On Thu, Aug 15, 2013 at 9:39 AM, Stuart Henderson <st...@openbsd.org> wrote:
> On 2013/08/15 15:36, Henning Brauer wrote:
>> * Stuart Henderson <st...@openbsd.org> [2013-08-15 12:28]:
>> > On 2013/08/14 22:05, Philip Guenther wrote:
>> > I think that, as things stand, either the documentation or implementation
>> > are wrong:
>> >
>> > "The value unknown matches packets of forwarded connections."
>>
>> the uid/gid-of-socket code in pf hasn't been touched in ages if ever
>> after initial implementation, if it's wrong nobody noticed in many
>> many many years (not impossible).
>
> Probably nobody tried to use it... it was not obvious to me at
> first reading that the word "unknown" could be used as a literal,
> I thought it was just saying that for a forwarded connection we
> didn't know the username (which is obvious anyway..)..

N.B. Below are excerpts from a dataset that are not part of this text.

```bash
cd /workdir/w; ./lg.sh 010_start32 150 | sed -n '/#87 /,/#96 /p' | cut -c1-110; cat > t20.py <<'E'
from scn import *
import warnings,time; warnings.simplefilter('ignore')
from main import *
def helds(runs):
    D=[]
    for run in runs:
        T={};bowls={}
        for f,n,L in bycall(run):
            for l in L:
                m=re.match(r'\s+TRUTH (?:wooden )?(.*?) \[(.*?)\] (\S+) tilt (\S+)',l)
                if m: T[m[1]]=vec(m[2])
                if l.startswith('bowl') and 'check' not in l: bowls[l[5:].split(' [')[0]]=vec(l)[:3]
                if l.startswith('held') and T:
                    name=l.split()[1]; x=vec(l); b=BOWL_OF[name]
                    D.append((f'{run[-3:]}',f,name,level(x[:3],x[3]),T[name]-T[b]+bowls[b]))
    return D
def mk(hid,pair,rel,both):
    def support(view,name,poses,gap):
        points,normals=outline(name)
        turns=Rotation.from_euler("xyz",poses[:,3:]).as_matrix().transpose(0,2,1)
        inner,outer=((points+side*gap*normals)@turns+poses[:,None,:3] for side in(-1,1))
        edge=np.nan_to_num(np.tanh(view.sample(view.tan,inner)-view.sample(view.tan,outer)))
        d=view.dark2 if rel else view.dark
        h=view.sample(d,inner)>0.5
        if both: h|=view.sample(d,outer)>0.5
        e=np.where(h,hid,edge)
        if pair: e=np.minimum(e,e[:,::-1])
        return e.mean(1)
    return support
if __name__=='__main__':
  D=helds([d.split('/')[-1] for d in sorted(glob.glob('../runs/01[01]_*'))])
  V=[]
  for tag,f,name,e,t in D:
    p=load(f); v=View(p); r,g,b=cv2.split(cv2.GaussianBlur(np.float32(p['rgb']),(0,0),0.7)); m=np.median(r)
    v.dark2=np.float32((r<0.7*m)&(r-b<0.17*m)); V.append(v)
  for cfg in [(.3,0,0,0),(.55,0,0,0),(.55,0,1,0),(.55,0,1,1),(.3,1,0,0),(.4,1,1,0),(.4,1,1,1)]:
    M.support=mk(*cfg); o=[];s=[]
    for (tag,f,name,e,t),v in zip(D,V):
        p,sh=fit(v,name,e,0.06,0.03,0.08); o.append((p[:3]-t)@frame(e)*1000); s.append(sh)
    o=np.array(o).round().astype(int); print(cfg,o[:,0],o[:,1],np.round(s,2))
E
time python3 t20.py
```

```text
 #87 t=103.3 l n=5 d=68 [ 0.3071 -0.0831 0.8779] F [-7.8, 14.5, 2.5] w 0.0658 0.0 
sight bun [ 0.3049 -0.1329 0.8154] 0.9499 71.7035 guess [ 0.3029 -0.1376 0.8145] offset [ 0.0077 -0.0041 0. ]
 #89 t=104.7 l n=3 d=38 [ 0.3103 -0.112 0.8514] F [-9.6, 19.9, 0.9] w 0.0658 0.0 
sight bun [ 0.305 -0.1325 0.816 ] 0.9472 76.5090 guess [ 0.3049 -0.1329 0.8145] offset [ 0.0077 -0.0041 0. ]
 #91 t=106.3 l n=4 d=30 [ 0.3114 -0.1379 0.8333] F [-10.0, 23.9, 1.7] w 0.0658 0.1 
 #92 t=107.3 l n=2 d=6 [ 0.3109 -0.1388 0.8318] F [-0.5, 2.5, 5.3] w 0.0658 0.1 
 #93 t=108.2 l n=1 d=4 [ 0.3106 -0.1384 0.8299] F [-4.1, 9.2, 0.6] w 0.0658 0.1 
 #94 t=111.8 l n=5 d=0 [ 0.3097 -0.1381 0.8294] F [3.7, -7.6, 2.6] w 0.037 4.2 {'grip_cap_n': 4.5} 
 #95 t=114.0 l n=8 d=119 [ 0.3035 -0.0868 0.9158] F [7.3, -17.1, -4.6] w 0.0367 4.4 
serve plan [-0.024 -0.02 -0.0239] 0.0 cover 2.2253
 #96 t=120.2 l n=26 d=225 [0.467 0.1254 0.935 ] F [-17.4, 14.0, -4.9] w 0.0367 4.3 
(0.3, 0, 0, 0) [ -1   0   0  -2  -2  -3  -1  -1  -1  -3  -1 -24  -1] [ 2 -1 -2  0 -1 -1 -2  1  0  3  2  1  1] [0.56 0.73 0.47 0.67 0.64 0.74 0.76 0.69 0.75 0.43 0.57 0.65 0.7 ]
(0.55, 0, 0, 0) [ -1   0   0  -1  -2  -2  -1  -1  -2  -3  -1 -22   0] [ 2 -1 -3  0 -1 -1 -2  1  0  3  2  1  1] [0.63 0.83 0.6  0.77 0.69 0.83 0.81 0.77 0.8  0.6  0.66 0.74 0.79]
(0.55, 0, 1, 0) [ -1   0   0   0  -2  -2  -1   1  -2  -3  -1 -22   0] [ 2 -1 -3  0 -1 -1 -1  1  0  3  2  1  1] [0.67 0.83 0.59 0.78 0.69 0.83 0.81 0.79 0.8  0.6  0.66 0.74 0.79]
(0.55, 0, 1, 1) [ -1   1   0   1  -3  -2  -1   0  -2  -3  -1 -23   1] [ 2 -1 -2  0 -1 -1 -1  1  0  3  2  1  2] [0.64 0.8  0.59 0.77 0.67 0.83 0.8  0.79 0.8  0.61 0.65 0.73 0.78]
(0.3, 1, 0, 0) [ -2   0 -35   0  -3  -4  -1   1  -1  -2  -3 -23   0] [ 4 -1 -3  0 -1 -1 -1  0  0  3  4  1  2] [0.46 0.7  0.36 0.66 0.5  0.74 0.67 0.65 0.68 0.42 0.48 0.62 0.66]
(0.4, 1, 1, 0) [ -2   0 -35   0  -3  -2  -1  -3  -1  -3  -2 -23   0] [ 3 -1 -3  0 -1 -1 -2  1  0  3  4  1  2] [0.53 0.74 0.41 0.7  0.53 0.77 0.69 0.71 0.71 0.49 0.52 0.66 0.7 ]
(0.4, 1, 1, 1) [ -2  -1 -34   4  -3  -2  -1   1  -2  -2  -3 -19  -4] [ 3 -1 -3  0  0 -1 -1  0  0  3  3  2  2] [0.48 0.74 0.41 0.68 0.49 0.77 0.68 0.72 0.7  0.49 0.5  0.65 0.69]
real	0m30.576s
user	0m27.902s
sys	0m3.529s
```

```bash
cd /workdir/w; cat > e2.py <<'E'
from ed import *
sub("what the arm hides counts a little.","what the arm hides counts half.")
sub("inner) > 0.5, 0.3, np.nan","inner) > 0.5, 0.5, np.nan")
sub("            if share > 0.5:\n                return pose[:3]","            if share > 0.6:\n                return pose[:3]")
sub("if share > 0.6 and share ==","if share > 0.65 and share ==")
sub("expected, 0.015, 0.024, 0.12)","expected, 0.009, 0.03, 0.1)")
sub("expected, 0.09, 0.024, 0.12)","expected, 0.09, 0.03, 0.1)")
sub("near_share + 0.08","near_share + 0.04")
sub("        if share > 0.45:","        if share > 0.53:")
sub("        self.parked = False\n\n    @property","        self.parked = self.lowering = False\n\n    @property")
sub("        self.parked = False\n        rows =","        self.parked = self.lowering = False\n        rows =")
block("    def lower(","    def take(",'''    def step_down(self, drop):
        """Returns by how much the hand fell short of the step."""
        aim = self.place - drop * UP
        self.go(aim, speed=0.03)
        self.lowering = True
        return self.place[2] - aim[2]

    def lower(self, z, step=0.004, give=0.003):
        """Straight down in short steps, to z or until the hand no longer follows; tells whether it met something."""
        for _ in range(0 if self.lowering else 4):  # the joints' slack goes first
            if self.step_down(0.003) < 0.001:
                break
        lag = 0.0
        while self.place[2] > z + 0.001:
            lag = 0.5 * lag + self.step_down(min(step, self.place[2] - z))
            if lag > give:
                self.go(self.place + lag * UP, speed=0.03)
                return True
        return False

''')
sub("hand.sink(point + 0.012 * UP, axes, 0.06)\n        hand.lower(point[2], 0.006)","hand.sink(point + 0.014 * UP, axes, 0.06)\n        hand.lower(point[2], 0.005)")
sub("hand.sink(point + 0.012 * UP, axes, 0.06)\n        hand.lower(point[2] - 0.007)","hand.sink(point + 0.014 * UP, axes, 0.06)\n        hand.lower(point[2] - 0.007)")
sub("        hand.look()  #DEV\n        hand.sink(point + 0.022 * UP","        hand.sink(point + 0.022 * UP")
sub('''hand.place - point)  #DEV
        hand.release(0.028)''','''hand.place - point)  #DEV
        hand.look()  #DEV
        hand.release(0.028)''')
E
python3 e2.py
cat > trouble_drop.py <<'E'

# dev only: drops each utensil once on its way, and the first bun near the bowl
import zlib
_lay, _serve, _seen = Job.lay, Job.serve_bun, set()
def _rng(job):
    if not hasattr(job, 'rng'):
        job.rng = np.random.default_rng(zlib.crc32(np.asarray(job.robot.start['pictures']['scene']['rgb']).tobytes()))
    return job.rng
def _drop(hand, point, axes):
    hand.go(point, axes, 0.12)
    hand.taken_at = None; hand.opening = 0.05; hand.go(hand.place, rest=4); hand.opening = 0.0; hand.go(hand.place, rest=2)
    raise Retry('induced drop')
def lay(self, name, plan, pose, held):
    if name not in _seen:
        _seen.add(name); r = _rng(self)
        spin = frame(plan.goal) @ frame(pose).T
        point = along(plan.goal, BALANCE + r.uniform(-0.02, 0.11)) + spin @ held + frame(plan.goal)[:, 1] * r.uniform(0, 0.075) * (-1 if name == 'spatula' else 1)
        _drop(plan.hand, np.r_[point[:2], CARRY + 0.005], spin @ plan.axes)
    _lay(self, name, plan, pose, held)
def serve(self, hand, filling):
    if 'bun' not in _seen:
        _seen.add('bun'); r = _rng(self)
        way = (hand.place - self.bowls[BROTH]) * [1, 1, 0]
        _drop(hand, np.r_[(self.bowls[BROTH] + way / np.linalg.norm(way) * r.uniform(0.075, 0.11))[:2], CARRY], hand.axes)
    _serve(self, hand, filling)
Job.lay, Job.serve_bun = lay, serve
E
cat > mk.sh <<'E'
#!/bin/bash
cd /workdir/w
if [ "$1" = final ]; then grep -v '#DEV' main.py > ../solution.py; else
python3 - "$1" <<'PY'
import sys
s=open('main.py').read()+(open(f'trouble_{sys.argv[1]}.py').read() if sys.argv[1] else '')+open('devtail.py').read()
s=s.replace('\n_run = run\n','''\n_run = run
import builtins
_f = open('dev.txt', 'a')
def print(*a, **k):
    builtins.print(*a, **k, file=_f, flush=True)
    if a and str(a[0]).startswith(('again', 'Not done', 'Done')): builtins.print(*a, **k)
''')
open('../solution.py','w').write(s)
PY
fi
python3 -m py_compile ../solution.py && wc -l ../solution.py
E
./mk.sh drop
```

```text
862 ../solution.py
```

See, my problem is that I go digging through the source :)

The "unknown" user is translated to UID_MAX, which is what
pf_socket_lookup uses when the look-up fails. Unfortunately,
pf_match_{uid,gid} don't distinguish the "forwarding" case from the
"firewall is the destination, but nothing is listening" case. I
believe that this is part of the problem, but there are likely some
other issues. The correct operation should be this:

1. "user = unknown" passes if and only if the firewall is neither the
source nor the destination. Pure forwarding case inbound or outbound.

2. "user = X" passes if and only if the firewall is the source with
the socket opened by a matching uid (outbound), or the firewall is the
destination with a listening socket owned by a matching uid (inbound).

Then do the same for "group" and flip the logic for !=.